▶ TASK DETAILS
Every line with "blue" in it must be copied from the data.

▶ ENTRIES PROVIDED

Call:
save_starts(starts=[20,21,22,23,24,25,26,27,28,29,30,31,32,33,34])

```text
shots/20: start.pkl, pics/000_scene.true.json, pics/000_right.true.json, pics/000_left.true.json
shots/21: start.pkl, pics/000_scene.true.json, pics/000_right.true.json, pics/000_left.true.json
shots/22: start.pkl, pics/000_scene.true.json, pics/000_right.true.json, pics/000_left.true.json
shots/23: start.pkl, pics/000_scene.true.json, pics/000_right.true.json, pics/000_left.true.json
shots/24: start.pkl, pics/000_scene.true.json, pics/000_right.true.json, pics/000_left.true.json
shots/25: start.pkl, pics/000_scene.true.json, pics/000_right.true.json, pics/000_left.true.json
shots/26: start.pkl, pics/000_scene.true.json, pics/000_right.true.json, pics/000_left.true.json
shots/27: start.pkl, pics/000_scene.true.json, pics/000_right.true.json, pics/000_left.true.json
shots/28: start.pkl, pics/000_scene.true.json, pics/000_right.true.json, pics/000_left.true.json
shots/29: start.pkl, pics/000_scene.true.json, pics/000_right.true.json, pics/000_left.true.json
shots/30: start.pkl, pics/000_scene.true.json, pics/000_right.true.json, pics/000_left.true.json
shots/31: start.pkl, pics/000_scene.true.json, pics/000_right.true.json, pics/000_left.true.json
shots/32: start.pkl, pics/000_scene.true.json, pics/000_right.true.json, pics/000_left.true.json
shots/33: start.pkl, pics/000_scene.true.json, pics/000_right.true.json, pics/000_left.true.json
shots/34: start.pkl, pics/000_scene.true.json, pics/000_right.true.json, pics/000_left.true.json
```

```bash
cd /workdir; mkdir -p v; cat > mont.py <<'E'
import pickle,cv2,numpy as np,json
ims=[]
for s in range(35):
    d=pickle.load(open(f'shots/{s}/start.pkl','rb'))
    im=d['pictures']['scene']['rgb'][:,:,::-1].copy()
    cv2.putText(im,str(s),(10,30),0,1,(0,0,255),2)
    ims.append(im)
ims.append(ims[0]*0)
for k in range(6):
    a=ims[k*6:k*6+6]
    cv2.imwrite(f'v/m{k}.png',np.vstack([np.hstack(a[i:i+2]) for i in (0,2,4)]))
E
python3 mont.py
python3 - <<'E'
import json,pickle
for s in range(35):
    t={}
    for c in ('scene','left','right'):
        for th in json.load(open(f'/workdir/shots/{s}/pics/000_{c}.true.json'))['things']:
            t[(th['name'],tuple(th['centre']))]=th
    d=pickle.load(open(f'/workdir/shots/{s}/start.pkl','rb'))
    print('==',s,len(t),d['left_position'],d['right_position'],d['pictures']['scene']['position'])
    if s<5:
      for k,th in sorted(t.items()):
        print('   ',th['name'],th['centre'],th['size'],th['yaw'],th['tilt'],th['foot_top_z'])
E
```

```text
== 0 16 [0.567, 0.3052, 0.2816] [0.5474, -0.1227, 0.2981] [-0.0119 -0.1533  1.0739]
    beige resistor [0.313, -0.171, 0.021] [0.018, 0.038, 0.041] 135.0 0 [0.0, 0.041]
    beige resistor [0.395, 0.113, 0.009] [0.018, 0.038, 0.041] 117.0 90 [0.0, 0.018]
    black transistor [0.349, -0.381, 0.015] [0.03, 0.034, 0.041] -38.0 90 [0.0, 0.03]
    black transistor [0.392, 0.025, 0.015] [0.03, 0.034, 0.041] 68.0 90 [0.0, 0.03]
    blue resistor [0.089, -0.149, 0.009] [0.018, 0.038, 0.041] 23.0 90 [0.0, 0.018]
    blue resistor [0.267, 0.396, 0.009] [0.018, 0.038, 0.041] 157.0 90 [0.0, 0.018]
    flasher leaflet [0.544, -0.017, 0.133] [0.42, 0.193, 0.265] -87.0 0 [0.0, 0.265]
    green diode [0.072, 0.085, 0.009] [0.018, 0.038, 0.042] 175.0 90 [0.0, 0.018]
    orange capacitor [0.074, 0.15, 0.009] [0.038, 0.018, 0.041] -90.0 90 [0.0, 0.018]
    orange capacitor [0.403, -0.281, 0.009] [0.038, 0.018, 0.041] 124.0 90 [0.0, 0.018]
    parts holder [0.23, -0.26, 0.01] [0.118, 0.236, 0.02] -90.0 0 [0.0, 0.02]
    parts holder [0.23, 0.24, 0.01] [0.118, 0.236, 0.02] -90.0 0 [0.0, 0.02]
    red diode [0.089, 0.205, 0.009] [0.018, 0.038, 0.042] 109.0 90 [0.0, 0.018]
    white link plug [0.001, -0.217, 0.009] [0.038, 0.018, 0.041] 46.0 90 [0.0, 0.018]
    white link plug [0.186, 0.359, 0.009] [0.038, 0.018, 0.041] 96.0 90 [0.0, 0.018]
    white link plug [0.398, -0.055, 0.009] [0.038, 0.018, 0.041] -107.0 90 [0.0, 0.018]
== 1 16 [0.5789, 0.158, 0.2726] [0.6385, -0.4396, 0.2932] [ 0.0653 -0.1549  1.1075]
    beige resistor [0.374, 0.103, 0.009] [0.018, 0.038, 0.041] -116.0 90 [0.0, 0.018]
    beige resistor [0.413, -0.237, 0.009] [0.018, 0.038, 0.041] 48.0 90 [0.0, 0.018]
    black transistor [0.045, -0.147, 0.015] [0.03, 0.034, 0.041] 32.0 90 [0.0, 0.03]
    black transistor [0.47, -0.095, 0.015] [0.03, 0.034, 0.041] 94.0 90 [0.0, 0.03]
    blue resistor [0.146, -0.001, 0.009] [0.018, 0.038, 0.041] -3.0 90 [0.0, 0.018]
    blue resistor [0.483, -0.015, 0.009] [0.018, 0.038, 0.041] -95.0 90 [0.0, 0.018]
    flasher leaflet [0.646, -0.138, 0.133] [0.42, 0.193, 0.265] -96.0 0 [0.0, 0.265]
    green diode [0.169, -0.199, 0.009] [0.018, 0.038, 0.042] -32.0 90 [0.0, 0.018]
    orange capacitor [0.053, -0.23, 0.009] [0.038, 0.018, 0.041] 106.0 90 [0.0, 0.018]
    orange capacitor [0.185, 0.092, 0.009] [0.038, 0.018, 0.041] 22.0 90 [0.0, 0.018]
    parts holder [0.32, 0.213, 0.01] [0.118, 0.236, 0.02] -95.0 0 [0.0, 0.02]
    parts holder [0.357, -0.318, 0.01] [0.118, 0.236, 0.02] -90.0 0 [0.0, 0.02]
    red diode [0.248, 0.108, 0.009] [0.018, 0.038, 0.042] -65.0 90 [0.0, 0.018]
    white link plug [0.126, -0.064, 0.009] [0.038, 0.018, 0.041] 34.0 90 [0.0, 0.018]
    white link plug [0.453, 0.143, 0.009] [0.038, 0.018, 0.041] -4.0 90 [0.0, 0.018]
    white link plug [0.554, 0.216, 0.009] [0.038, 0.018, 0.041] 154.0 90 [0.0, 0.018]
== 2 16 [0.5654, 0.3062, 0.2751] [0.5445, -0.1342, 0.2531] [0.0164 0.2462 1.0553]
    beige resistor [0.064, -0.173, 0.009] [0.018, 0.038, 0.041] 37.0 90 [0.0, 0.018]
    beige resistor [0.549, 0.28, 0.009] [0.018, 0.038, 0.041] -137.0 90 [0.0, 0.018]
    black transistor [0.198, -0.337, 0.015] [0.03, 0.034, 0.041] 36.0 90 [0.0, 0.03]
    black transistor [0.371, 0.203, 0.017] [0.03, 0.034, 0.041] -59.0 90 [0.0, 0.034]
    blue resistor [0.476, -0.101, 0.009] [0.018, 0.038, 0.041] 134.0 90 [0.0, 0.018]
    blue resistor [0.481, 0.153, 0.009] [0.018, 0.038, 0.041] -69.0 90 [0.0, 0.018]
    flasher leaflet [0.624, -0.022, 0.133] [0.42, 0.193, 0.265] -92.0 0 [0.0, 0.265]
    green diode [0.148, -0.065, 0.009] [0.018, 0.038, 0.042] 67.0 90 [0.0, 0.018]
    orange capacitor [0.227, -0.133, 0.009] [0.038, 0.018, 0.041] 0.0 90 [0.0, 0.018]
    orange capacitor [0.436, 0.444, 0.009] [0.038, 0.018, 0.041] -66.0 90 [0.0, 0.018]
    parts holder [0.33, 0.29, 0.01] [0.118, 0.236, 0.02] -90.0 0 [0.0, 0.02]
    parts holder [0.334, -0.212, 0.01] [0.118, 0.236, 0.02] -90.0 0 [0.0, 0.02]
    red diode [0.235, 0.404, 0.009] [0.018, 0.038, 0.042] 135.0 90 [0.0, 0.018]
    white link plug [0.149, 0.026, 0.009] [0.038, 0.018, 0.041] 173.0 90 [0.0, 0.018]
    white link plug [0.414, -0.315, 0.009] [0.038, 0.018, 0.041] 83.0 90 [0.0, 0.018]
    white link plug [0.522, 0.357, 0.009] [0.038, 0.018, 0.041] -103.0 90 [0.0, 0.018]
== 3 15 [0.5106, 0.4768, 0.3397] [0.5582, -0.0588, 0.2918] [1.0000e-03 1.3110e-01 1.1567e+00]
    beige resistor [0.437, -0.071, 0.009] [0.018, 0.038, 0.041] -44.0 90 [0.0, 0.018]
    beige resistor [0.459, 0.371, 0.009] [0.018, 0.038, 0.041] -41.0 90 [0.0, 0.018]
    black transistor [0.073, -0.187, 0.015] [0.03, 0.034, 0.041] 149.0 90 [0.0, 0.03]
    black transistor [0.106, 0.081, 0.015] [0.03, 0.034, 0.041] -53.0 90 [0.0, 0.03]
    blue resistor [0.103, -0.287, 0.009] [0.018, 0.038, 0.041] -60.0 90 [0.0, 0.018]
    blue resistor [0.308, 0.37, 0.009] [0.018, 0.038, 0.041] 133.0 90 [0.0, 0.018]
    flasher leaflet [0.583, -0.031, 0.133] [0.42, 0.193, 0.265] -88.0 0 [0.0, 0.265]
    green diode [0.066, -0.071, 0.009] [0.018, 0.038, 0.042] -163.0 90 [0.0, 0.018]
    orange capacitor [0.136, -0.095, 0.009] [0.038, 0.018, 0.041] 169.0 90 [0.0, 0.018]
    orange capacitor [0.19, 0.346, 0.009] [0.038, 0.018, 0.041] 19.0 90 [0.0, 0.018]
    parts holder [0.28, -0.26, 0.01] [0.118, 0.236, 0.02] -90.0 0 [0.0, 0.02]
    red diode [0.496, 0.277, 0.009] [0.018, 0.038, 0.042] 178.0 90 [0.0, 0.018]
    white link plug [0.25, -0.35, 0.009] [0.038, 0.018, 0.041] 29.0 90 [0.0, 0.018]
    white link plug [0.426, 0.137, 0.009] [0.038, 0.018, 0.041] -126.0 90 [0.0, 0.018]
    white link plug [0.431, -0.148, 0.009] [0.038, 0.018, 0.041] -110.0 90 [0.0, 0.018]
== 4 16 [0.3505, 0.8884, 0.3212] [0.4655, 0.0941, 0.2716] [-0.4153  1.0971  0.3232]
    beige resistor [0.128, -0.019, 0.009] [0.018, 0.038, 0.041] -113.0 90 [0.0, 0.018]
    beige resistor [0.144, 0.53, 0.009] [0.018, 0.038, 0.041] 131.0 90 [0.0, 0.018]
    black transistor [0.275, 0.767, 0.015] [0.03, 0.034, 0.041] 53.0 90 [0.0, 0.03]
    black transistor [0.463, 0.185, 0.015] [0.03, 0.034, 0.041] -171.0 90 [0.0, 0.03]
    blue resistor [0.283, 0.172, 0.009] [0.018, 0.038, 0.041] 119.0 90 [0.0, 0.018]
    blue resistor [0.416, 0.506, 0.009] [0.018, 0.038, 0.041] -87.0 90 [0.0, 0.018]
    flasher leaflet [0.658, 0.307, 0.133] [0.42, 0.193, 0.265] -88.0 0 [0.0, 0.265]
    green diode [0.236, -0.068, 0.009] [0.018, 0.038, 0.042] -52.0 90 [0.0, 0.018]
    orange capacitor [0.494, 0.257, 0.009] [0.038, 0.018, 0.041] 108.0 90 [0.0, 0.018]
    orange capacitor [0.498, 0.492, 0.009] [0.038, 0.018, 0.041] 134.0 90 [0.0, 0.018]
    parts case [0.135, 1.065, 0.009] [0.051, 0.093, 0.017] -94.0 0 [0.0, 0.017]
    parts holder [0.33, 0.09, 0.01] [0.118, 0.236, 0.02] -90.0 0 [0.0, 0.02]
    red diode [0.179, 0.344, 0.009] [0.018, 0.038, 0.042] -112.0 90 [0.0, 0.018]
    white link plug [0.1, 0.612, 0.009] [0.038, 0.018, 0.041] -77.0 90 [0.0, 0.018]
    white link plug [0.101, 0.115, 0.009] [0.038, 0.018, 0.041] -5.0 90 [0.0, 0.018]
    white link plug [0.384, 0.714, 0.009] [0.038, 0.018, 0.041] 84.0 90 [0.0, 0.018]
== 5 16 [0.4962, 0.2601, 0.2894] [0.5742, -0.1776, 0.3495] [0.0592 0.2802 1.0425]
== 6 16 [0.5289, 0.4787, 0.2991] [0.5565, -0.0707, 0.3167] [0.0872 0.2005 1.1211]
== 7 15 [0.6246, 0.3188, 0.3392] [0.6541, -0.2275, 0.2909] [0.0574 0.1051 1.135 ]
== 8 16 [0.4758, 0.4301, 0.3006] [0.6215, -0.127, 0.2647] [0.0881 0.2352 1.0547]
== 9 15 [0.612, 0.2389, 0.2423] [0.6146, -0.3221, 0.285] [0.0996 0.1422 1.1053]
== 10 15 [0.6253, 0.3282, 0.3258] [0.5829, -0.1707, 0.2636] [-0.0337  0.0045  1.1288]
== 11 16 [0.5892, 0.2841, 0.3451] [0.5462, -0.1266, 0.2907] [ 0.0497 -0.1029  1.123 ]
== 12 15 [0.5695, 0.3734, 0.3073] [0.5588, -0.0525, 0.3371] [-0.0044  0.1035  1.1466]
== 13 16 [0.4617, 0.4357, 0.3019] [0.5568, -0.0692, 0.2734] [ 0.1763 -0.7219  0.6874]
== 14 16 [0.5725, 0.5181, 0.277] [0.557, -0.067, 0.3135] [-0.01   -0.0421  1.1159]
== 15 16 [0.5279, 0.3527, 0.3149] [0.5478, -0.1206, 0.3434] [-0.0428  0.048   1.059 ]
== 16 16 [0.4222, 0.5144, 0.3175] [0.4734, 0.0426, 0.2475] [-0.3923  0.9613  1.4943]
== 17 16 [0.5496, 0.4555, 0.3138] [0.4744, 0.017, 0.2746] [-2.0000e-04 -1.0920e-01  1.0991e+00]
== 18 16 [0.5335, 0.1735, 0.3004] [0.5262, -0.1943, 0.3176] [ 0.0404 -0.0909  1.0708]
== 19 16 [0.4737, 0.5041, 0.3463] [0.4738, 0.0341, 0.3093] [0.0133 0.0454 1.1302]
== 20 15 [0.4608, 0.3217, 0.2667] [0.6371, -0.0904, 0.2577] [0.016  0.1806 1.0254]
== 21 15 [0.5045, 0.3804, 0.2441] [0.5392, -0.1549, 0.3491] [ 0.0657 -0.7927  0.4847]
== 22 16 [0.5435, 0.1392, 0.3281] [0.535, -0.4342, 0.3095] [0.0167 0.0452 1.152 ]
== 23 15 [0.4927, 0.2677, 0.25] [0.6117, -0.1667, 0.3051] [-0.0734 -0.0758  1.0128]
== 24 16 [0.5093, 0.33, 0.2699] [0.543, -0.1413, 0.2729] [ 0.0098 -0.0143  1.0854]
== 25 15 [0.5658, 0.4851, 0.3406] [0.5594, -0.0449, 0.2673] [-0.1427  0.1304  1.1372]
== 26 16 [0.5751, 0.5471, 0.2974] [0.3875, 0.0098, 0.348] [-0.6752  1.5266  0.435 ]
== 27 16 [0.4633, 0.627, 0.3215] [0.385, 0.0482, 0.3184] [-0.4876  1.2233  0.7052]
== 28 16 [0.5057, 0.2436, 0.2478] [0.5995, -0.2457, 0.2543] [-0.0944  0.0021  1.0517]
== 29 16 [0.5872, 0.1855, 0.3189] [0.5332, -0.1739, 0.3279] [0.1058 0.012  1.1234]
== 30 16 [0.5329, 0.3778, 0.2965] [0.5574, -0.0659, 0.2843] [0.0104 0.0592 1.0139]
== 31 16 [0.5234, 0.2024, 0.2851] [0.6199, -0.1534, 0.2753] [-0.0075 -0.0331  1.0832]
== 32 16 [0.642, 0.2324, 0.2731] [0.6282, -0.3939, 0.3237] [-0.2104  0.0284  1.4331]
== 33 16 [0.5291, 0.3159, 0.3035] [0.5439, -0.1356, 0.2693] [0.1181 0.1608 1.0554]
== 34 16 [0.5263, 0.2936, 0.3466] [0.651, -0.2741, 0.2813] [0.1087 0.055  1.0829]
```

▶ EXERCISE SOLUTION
    blue resistor [0.089, -0.149, 0.009] [0.018, 0.038, 0.041] 23.0 90 [0.0, 0.018]
    blue resistor [0.267, 0.396, 0.009] [0.018, 0.038, 0.041] 157.0 90 [0.0, 0.018]
    blue resistor [0.146, -0.001, 0.009] [0.018, 0.038, 0.041] -3.0 90 [0.0, 0.018]
    blue resistor [0.483, -0.015, 0.009] [0.018, 0.038, 0.041] -95.0 90 [0.0, 0.018]
    blue resistor [0.476, -0.101, 0.009] [0.018, 0.038, 0.041] 134.0 90 [0.0, 0.018]
    blue resistor [0.481, 0.153, 0.009] [0.018, 0.038, 0.041] -69.0 90 [0.0, 0.018]
    blue resistor [0.103, -0.287, 0.009] [0.018, 0.038, 0.041] -60.0 90 [0.0, 0.018]
    blue resistor [0.308, 0.37, 0.009] [0.018, 0.038, 0.041] 133.0 90 [0.0, 0.018]
    blue resistor [0.283, 0.172, 0.009] [0.018, 0.038, 0.041] 119.0 90 [0.0, 0.018]
    blue resistor [0.416, 0.506, 0.009] [0.018, 0.038, 0.041] -87.0 90 [0.0, 0.018]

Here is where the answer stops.